Feeding Goats


by Stephanie Cruickshanks, Farm Production Advisor, Manitoba Agriculture, Food and Rural Initiatives

Feed testing has been encouraged for a number of years, but why? The nutrient concentration can vary considerably in feeds, especially forages. What appears to be cheap feed can end up costing you a lot of money in lost production. Feed tests can be used to target specific feeds to different categories of livestock thus using your feed most efficiently.

Your goat herd will be the most productive when they are fed a ration balanced for their needs throughout the entire year. Many rations are for using average nutrient values which can lead to over-or-underfeeding of certain nutrients. Winter feeding is the most costly component of production and therefore using the nutrients you have available to their limits will go a long way to maximizing your profitability.

In order to formulate a ration for your goat herd it is advisable to test all lots of feed you will be using during your feeding season. These feeds may include alfalfa hay, grass hay, straw, silage, and feed grains. It is important to get an accurate sample of the feed in order to get an idea of the quality you are dealing with.

When sampling hay or straw in a round bale randomly sample 15-20 bales from each forage lot. A forage lot is any hay/straw that comes from the same field harvested at the same time. Forage core sample probes in Manitoba are available to be borrowed from your local MAFRI office.

Sampling silage is a little more difficult to get an accurate sample. One way to collect the sample is to take one or two handfuls of silage for three separate feedings. Store samples in an airtight freezer bag in the freezer until you are ready to submit it to the lab.

Feed grain samples are easiest taken at the time of unloading and are the feed product that fluctuates the least from year to year in nutrient content.

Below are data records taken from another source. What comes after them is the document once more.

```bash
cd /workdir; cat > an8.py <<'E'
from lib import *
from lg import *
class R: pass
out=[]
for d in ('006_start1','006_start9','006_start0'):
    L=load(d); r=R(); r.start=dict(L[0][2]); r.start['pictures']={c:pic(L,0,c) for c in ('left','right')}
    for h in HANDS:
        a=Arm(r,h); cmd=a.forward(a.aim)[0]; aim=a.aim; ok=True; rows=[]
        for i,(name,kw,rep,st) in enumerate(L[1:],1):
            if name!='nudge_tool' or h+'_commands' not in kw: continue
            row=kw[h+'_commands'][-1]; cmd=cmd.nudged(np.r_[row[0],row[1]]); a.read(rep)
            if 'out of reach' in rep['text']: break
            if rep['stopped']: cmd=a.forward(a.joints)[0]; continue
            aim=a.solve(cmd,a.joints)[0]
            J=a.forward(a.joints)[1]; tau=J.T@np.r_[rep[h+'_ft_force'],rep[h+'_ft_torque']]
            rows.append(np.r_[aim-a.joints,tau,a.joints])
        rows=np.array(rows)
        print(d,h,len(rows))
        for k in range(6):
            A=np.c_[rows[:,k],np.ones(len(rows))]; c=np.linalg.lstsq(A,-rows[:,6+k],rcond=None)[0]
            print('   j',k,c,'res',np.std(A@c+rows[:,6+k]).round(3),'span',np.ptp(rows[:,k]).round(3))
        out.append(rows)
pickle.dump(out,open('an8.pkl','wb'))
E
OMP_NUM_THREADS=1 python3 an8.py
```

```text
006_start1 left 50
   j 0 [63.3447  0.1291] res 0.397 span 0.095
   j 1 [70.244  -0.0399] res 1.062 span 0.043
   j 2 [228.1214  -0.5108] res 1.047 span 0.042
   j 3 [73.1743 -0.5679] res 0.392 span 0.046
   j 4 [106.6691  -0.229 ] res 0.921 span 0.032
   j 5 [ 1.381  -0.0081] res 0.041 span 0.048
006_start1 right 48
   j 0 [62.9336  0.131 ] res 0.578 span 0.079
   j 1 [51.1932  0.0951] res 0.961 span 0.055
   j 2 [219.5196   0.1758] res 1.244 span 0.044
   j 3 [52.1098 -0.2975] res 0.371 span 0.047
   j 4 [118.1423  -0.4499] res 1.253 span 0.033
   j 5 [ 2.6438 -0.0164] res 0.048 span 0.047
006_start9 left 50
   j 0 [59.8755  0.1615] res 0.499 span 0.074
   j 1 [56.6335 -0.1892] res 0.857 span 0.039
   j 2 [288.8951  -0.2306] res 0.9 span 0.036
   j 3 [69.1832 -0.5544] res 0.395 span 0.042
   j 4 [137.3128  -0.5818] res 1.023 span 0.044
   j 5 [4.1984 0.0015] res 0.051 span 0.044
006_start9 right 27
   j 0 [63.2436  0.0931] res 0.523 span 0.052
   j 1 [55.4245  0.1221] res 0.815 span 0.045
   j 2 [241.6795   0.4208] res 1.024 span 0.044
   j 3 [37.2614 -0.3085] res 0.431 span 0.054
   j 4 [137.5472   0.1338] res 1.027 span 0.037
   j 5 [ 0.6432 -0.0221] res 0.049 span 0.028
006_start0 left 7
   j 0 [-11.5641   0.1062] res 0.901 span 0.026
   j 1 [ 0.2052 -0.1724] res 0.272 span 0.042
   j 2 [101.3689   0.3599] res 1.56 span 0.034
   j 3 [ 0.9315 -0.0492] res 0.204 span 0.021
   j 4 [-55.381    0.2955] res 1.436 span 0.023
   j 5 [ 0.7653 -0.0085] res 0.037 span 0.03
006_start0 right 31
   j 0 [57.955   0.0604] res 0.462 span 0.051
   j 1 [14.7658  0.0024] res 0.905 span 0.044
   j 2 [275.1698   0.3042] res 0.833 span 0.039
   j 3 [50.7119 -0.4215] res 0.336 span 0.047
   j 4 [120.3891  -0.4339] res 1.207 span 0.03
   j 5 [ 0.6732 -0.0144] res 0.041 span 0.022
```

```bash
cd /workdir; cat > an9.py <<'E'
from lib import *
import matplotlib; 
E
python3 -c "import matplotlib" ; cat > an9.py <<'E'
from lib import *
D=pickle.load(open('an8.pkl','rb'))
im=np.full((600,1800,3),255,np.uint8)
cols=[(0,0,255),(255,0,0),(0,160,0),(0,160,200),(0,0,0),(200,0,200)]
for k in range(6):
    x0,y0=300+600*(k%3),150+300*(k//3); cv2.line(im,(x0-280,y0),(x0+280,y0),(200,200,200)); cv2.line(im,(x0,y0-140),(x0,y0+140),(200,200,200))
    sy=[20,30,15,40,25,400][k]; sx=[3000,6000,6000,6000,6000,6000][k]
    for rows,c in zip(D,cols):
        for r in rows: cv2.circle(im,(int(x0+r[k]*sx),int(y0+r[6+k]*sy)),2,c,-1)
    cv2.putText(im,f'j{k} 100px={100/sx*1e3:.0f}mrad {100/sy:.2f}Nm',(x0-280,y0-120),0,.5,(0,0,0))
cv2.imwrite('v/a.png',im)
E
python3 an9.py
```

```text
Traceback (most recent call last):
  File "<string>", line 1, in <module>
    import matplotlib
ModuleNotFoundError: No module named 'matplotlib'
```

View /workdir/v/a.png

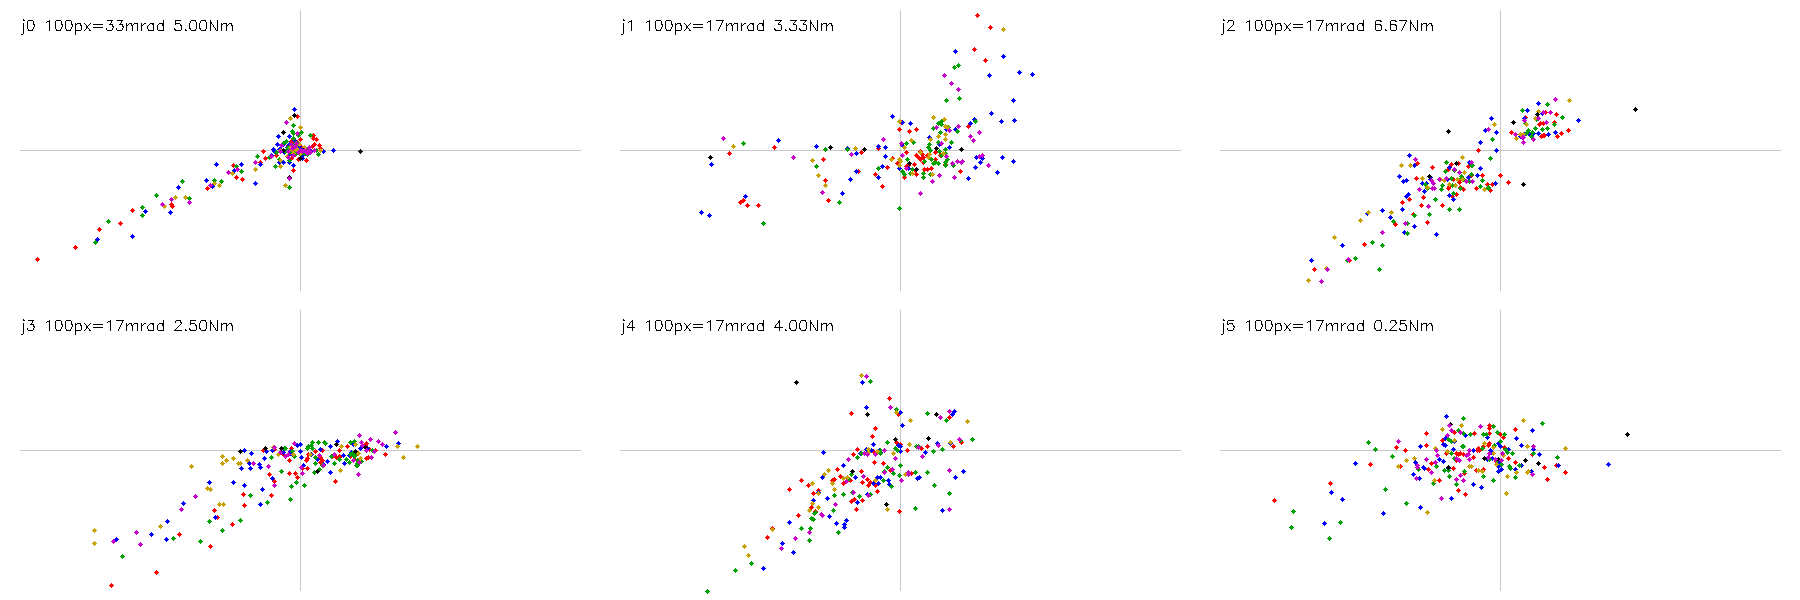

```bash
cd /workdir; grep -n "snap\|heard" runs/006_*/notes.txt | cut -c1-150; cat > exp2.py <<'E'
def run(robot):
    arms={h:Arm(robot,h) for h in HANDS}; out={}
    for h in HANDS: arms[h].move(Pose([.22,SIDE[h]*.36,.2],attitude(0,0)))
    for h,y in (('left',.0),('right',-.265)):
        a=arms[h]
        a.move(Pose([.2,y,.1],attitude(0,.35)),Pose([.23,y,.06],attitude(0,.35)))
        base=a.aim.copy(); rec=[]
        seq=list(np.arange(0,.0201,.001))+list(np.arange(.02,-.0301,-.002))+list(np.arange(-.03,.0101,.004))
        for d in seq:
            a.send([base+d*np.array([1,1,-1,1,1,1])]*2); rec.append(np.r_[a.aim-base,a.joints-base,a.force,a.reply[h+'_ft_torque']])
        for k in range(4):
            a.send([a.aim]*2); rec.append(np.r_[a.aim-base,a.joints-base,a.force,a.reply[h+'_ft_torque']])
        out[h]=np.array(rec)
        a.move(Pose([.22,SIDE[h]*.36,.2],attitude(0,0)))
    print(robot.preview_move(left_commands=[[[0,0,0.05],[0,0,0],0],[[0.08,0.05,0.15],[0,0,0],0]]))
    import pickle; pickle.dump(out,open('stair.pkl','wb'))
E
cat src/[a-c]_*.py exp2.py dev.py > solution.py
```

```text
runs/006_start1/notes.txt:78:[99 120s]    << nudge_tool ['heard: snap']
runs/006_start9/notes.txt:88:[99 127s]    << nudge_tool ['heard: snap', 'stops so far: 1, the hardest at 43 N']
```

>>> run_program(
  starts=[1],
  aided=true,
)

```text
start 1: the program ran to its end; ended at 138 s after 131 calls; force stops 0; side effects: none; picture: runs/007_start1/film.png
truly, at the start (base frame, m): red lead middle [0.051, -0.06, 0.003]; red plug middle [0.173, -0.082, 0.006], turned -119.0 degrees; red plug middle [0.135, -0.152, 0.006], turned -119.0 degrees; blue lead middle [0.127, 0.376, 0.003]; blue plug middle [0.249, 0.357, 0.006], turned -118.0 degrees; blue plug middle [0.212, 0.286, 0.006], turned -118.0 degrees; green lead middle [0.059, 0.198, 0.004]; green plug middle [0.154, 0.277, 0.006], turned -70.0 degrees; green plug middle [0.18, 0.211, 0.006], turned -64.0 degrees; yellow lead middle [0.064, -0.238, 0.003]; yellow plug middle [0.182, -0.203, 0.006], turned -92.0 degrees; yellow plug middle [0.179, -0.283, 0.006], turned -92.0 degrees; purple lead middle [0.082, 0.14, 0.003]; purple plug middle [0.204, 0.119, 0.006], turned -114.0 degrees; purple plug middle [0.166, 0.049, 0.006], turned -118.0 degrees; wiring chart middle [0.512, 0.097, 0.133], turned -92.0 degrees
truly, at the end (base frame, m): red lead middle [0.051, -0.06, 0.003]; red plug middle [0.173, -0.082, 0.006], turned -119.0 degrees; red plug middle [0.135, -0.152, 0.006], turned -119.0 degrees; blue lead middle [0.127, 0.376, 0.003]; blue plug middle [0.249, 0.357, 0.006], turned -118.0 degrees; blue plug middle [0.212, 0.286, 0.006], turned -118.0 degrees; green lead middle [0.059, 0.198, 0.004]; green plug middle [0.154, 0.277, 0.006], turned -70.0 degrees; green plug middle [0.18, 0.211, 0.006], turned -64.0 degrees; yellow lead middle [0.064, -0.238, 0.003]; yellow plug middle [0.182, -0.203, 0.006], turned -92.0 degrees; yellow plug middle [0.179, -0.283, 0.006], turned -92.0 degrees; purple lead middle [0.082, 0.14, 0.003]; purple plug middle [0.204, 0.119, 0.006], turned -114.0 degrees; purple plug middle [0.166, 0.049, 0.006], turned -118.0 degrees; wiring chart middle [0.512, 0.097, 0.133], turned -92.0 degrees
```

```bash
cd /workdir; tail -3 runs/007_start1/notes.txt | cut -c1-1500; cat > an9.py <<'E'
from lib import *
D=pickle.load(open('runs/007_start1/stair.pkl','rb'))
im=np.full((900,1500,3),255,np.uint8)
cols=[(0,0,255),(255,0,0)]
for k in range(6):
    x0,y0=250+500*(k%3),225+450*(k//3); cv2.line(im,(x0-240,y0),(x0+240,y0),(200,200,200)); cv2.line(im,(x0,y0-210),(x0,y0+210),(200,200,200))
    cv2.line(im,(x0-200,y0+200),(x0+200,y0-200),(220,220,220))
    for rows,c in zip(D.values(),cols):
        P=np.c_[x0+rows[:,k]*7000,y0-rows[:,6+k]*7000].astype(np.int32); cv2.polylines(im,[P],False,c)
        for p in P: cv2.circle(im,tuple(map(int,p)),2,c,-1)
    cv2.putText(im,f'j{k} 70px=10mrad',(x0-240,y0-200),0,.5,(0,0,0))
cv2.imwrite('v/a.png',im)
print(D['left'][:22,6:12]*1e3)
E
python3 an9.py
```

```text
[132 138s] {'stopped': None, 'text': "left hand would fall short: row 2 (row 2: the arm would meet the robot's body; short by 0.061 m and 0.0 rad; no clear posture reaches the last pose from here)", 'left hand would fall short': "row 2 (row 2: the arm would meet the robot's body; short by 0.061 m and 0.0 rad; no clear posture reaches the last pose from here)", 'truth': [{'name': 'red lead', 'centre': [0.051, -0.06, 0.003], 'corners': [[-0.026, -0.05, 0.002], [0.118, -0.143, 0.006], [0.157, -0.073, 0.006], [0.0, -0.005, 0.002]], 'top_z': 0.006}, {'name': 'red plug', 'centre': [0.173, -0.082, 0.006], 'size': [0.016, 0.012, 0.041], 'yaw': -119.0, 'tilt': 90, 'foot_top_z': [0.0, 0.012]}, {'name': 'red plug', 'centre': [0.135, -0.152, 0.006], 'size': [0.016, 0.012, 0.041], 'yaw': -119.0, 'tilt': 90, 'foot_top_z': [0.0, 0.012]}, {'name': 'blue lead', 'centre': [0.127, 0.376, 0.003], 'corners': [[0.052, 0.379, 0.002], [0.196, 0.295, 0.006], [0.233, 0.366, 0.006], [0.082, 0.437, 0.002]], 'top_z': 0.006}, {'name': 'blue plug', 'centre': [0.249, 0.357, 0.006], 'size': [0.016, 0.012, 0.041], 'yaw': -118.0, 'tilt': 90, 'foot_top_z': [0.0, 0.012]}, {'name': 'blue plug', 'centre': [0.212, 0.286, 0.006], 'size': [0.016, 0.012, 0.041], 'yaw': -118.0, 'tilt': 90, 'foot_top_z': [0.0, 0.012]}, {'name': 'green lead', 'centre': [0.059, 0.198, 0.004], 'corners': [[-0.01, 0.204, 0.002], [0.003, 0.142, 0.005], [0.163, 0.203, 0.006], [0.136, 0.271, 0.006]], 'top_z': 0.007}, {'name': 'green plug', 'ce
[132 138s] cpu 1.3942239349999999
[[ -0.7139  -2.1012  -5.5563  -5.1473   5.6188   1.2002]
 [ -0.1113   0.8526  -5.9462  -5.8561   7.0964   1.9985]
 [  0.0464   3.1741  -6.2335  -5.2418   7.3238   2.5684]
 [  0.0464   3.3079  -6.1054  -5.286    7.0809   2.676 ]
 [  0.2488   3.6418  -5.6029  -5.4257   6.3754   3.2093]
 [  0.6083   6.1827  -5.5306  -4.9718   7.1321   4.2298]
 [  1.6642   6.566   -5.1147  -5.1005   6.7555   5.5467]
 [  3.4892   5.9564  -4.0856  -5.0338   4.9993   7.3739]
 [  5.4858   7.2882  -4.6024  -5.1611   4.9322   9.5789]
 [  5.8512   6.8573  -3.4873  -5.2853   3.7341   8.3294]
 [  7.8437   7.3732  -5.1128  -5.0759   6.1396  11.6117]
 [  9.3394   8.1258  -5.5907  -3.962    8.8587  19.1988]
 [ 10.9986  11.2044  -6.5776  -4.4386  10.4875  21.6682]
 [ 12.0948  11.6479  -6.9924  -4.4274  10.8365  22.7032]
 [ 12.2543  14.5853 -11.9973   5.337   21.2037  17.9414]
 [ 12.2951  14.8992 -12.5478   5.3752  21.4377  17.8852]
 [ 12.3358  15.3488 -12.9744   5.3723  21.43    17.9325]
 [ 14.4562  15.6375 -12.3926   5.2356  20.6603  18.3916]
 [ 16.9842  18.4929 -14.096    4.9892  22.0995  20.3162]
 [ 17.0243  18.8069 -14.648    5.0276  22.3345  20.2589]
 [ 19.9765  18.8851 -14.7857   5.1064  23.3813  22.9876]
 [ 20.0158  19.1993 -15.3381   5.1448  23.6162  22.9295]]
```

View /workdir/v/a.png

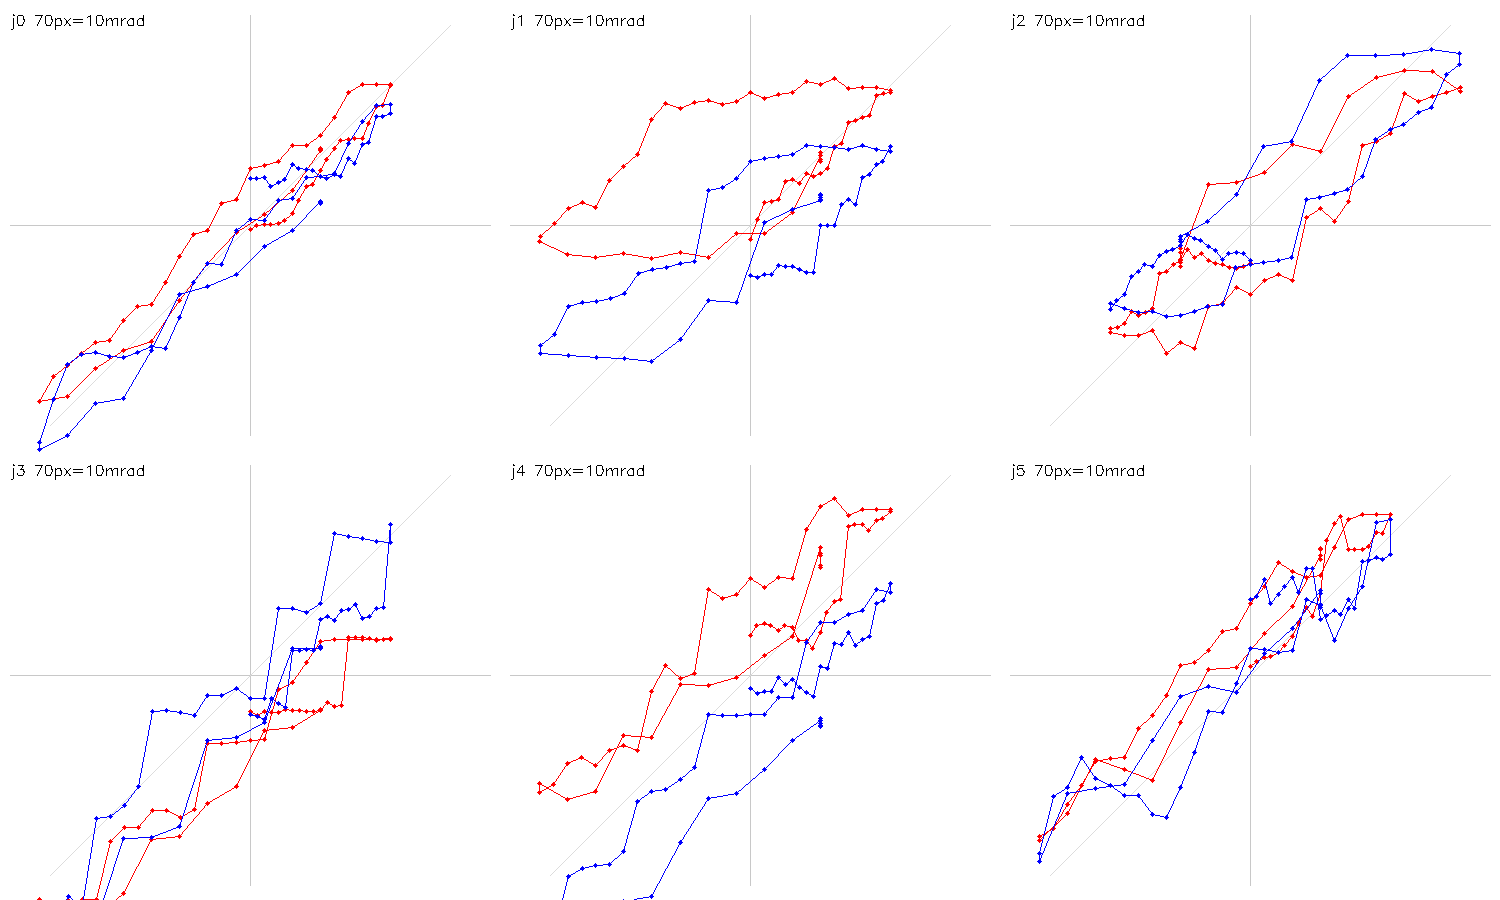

Once you have successfully sampled you feeds and have the report back from the lab it can often be confusing and difficult to understand what it means. It is best to consider what your goats need for optimum health and match your feeds to their needs. Goats need energy, protein, vitamins, minerals, and water to thrive. Livestock producers often talk about energy by using the term TDN (total digestible nutrients) and energy is usually the nutrient that is the most limiting in the feed. Protein requirements are highest in young growing animals and are the most expensive ingredient to purchase.

Hay is the most common feed ingredient for goats through the winter feeding period and its nutrient content is the most variable based on the maturity at time of harvest as well as the environmental conditions at that time. Hay can often satisfy the requirements for protein and energy for goats during the maintenance and sometimes through the pre kidding and post kidding period. The protein of legume or alfalfa hay is higher than that of grass hay and very high quality alfalfa hay can be used as a protein supplement. Rations can be “topped” up with energy easily by adding energy dense feeds such as barley, oats, or corn.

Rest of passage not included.